Christian Sigrist
Interesse an Zahlen und Zusammenhängen sowie eine Neugier für die Anderen!
Christian Sigrist: Leiter Controlling
Schön, dass wir Ihre Zeit beanspruchen dürfen, Herr Sigrist. Wie lange arbeiten Sie schon im LIMMI?
Am 1.7. hatte ich mein 10-Jähriges im LIMMI und durfte die Jubiläumsbox mit nach Hause nehmen.
Wir gratulieren zum LIMMIläum! Sind 10 Jahre am gleichen Ort für Sie eine lange Zeit?
Ja schon. Früher habe ich den Arbeitgeber öfter gewechselt.
Warum sind Sie hier so lange geblieben?
Das hat sicher mit meinem Alter zu tun. Ich hatte weniger als früher das Bedürfnis, wieder die Stelle zu wechseln. Im gleichen Atemzug möchte ich aber anmerken, dass ich darüber hinaus auch keinen Anlass hatte, mich neu zu orientieren. Es gefiel und gefällt mir im LIMMI sehr gut.

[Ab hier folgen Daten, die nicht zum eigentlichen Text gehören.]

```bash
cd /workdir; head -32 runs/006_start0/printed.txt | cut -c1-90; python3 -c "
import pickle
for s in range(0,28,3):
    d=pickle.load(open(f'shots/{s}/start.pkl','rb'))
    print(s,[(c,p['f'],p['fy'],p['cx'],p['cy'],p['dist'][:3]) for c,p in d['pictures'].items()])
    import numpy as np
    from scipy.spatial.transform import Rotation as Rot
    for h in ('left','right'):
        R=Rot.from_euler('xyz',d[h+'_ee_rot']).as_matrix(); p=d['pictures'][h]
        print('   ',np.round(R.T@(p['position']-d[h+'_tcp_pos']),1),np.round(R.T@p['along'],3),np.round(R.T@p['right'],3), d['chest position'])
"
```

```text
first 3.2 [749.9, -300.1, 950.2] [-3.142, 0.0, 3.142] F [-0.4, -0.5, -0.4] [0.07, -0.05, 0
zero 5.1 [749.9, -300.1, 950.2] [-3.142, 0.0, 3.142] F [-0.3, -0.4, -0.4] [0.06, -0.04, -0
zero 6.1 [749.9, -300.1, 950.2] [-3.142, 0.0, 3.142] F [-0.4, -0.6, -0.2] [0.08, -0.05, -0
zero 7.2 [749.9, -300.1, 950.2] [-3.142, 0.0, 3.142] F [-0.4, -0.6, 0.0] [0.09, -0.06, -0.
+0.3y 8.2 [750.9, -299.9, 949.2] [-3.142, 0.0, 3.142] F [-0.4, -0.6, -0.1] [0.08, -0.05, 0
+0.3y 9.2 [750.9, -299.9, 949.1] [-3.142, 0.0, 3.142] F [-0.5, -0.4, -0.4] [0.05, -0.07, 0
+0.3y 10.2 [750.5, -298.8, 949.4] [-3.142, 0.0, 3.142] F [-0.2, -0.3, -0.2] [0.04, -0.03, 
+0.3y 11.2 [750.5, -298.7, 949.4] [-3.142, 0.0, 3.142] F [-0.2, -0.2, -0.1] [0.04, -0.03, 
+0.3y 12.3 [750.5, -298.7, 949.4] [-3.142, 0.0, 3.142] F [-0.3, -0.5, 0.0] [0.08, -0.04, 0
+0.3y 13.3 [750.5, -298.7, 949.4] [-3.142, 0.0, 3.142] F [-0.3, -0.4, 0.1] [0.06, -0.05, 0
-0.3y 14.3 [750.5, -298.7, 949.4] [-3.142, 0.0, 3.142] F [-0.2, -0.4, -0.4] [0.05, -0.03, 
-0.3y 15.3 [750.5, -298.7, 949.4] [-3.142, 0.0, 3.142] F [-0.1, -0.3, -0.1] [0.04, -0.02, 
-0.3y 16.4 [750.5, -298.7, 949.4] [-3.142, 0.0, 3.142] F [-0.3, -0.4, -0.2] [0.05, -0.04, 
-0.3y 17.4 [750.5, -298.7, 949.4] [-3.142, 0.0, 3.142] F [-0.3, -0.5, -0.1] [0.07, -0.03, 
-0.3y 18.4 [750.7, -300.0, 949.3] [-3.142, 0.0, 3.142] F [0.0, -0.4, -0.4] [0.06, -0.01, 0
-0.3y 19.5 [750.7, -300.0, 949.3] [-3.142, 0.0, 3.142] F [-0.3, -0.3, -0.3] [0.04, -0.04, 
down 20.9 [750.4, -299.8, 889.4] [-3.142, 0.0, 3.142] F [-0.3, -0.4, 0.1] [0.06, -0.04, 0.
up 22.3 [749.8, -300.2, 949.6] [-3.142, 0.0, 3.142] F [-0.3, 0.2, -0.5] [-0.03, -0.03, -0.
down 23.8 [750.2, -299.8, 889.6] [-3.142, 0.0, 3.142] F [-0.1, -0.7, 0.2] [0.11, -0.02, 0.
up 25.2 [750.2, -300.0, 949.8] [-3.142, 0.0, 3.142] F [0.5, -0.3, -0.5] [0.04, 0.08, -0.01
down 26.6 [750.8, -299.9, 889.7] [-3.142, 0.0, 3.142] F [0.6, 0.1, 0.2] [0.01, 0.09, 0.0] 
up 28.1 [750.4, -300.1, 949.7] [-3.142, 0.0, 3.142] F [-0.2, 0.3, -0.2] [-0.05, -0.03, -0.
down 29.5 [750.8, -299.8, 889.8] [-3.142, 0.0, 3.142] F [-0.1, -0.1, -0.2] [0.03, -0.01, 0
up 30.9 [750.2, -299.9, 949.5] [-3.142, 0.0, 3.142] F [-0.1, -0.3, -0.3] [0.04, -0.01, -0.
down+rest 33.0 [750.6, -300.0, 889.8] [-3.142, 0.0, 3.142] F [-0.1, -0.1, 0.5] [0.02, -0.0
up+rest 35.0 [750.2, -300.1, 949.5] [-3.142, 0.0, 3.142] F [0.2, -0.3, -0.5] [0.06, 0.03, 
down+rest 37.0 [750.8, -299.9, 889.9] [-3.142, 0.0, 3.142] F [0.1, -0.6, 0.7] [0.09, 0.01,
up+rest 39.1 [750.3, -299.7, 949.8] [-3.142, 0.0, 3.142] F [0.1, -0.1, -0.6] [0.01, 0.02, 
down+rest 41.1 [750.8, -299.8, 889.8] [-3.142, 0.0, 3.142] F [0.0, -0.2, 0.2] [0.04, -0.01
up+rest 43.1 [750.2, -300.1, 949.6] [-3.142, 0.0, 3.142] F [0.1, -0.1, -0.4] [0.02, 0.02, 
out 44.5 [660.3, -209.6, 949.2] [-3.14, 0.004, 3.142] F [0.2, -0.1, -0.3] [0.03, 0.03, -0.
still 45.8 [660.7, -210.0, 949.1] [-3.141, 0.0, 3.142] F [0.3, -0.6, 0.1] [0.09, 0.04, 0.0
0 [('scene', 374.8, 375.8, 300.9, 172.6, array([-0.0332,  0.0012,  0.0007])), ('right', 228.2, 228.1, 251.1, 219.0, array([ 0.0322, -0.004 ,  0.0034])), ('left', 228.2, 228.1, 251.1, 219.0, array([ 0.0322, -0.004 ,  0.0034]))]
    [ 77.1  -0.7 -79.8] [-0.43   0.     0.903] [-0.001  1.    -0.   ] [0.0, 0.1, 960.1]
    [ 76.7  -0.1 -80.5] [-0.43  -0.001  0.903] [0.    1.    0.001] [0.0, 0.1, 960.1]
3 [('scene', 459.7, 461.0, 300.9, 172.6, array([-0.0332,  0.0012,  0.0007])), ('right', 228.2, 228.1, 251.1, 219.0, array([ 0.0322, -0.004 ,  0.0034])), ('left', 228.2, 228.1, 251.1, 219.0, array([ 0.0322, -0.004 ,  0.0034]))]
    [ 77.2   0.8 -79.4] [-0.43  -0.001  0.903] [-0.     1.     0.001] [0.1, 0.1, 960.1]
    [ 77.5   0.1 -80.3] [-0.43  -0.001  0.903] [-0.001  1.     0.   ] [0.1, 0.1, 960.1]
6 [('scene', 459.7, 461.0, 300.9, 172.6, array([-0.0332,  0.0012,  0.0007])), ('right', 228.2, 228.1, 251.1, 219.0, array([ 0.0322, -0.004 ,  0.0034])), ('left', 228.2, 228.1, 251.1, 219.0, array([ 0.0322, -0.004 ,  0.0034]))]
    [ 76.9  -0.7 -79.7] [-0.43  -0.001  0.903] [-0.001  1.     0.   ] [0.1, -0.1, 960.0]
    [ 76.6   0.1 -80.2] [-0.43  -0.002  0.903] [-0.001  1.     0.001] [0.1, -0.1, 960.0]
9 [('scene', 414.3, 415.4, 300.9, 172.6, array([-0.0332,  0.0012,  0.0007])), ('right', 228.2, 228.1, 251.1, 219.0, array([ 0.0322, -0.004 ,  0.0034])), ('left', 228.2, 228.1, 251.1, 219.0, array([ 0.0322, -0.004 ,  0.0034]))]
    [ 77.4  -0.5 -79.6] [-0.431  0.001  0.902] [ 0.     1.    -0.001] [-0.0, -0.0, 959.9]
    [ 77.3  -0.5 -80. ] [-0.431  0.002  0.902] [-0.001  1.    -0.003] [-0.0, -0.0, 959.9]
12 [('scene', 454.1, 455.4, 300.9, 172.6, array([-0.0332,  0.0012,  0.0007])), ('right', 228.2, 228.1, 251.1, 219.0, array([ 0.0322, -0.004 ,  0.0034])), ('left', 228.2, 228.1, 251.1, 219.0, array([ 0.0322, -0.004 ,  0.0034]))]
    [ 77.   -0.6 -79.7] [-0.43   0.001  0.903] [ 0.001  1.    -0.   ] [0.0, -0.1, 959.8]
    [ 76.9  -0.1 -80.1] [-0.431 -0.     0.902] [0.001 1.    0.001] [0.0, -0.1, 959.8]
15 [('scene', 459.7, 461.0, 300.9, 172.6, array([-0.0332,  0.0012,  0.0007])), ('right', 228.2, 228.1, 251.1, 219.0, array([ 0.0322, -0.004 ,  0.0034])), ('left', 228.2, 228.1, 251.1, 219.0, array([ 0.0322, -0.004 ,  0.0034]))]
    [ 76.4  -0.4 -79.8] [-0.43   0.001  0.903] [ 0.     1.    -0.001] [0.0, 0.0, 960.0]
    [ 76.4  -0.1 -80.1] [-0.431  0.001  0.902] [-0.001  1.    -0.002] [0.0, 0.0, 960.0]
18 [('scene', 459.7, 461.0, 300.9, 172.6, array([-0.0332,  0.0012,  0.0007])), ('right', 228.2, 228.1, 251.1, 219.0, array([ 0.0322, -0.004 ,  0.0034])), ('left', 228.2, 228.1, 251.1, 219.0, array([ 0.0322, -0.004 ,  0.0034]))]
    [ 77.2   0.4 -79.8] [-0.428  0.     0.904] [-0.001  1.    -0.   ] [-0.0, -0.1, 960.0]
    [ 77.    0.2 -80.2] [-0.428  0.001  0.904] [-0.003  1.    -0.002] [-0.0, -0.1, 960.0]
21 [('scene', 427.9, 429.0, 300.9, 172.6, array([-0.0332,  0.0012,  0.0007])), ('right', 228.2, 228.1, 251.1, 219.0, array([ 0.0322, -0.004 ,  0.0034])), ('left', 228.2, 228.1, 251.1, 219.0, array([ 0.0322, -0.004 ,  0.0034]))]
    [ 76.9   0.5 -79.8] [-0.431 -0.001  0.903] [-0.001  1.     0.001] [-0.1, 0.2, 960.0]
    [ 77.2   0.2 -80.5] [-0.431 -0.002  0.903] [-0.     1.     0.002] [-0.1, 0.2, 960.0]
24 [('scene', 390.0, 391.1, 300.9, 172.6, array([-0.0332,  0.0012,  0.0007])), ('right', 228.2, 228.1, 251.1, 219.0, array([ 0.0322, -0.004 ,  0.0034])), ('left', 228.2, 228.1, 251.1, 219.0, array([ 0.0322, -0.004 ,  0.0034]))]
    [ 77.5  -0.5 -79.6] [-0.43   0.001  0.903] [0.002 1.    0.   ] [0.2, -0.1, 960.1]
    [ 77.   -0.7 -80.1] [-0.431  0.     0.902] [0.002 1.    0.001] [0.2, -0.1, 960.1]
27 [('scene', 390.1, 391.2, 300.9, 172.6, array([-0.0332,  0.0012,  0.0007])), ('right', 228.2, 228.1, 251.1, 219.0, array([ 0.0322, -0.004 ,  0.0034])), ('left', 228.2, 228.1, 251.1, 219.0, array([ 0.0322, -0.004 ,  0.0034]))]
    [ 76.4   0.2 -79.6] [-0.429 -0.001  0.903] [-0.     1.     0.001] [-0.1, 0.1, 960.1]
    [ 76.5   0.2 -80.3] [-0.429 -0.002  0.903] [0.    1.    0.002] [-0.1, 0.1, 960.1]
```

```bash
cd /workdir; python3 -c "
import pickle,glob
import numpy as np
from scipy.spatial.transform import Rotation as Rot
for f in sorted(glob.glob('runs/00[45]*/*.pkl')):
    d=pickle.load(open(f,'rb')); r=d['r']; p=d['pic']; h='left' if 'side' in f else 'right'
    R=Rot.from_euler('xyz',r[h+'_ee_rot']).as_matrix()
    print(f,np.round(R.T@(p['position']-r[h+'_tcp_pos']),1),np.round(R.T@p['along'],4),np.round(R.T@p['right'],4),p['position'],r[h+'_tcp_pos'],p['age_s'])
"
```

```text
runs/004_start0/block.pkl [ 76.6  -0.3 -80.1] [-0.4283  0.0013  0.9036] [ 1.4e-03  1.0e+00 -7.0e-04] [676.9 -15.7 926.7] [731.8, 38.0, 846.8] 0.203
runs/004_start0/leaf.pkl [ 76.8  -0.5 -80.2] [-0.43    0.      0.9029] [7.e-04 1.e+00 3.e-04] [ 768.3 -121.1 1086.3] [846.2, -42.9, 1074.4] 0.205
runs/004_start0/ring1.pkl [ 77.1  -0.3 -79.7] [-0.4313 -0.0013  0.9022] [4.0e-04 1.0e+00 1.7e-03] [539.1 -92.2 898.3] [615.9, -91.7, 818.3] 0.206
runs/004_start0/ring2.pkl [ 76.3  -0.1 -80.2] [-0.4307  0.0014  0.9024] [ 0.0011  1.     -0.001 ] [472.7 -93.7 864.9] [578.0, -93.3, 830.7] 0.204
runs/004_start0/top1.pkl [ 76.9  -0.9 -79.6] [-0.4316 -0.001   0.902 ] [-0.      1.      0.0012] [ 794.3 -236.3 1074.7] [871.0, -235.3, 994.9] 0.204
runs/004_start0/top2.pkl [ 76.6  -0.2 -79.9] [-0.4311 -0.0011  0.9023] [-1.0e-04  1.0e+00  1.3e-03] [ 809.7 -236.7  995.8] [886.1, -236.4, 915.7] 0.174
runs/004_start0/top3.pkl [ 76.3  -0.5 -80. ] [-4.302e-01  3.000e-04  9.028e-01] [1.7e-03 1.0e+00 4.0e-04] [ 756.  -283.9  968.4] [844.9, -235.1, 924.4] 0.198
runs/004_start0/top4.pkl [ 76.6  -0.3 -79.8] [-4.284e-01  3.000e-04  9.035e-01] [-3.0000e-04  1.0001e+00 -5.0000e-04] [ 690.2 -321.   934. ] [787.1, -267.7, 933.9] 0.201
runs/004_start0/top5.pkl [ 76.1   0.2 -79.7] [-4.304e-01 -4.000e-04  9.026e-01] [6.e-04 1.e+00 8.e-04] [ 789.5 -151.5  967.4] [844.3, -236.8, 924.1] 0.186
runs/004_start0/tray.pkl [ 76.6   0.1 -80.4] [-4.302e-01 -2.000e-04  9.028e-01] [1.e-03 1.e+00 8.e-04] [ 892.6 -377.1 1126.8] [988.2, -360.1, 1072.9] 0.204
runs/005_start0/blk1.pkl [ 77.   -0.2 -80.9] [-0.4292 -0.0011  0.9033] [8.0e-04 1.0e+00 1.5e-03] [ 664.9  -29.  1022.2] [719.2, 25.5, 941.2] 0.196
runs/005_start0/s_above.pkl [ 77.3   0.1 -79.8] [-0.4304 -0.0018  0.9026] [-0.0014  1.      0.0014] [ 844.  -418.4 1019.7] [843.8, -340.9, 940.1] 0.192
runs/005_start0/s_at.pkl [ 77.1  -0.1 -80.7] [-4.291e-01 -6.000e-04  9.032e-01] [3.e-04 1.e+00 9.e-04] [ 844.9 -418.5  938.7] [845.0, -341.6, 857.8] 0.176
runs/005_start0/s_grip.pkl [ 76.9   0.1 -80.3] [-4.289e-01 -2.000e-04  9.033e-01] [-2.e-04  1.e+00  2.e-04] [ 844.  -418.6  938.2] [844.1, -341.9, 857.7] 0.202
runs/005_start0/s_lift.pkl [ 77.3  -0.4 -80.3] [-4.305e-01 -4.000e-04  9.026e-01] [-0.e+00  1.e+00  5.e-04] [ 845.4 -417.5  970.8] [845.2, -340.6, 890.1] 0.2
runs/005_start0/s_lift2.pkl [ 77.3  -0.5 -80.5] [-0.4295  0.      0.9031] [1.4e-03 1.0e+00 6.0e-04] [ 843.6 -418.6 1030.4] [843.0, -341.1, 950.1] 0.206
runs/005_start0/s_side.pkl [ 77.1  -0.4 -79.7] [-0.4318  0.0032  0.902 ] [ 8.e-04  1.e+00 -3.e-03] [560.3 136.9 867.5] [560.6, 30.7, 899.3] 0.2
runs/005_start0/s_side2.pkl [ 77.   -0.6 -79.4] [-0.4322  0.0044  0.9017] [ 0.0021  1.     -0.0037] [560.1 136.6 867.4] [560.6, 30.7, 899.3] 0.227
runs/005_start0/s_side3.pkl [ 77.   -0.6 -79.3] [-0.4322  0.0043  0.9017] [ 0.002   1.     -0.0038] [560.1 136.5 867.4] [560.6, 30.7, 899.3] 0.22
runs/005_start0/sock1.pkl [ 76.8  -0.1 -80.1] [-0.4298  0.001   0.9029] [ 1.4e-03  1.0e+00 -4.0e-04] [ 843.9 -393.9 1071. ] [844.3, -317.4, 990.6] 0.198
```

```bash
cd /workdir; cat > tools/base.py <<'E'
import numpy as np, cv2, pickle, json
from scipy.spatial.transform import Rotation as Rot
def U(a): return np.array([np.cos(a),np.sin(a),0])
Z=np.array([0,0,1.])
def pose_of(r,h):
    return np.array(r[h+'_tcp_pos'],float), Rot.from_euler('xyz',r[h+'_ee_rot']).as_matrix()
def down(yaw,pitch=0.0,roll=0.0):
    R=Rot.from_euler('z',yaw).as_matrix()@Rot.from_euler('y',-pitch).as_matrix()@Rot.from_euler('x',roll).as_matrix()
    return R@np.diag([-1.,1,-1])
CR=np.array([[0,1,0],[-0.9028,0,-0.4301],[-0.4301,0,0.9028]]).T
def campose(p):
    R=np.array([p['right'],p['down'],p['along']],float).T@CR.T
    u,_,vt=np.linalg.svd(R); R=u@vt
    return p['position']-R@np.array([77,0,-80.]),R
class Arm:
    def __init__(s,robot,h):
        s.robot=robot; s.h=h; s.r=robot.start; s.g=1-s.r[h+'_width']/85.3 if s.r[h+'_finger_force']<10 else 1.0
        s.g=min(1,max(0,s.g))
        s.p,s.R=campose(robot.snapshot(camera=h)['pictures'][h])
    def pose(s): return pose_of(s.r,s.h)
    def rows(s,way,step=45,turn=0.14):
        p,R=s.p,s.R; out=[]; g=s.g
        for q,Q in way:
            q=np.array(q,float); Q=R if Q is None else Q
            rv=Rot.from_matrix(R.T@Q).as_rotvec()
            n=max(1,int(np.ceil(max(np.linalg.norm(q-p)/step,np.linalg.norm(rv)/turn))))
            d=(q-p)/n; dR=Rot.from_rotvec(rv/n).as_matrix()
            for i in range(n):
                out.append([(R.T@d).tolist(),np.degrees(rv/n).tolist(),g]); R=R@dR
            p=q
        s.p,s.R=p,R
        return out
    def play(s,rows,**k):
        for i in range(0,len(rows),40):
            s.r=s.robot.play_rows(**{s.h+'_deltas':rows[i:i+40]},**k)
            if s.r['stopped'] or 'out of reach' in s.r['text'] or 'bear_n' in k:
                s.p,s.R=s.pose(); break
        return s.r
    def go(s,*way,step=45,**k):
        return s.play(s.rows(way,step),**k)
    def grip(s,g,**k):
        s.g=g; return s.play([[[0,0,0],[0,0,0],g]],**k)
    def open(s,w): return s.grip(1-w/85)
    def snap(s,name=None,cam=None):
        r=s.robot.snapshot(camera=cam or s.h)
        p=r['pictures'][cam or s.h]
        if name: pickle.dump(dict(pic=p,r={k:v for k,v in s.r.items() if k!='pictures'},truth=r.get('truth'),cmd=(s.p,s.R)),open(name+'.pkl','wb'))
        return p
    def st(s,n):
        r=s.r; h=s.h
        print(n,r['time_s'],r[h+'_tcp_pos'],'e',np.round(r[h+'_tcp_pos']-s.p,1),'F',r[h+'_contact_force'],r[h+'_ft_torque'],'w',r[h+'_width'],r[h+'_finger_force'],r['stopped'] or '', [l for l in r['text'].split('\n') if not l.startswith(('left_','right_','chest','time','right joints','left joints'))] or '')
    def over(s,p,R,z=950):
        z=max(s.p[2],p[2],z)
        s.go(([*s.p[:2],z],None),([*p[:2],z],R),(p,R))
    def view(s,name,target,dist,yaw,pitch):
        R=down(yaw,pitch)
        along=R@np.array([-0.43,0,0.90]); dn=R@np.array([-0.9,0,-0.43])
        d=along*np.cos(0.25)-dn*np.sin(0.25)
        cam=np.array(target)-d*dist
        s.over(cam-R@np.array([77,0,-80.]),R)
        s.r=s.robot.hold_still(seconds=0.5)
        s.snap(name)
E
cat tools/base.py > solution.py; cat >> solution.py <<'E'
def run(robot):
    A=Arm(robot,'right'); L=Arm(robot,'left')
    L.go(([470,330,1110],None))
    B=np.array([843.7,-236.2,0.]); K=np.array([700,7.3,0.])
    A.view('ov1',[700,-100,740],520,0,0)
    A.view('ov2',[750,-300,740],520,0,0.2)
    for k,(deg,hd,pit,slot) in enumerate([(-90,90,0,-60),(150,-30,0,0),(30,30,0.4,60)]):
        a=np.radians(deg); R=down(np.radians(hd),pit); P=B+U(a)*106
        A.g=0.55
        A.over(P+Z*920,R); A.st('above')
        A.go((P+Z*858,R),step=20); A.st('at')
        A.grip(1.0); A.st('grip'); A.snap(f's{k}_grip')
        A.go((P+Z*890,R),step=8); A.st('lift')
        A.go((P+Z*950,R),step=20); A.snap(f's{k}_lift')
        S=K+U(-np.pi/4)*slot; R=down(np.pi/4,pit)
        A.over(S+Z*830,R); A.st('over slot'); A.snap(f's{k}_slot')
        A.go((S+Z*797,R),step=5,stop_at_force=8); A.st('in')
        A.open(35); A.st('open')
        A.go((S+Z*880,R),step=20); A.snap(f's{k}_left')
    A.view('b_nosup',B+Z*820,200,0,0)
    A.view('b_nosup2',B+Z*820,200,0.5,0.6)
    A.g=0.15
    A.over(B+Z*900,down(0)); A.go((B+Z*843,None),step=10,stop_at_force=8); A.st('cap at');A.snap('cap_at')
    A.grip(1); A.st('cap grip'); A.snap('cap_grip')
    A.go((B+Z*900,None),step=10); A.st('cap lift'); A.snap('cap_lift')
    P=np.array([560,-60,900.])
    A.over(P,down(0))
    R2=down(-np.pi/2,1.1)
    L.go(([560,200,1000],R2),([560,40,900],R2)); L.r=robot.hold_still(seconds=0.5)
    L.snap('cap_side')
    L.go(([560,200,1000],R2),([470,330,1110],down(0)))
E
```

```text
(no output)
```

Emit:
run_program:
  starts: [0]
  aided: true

Waren Sie schon immer im Gesundheitswesen tätig?
Nein, nicht immer, aber seit mittlerweile gut 20 Jahren. Vor dem LIMMI war ich im Paracelsus-Spital Richterswil Finanzchef. Davor im USZ, das war 2002 mein Einstieg ins Gesundheitswesen. Und eine Station davor war ich bei IBM als Projektcontroller Strategisches Outsourcing angestellt. Computer und IT hatten mich damals sehr fasziniert.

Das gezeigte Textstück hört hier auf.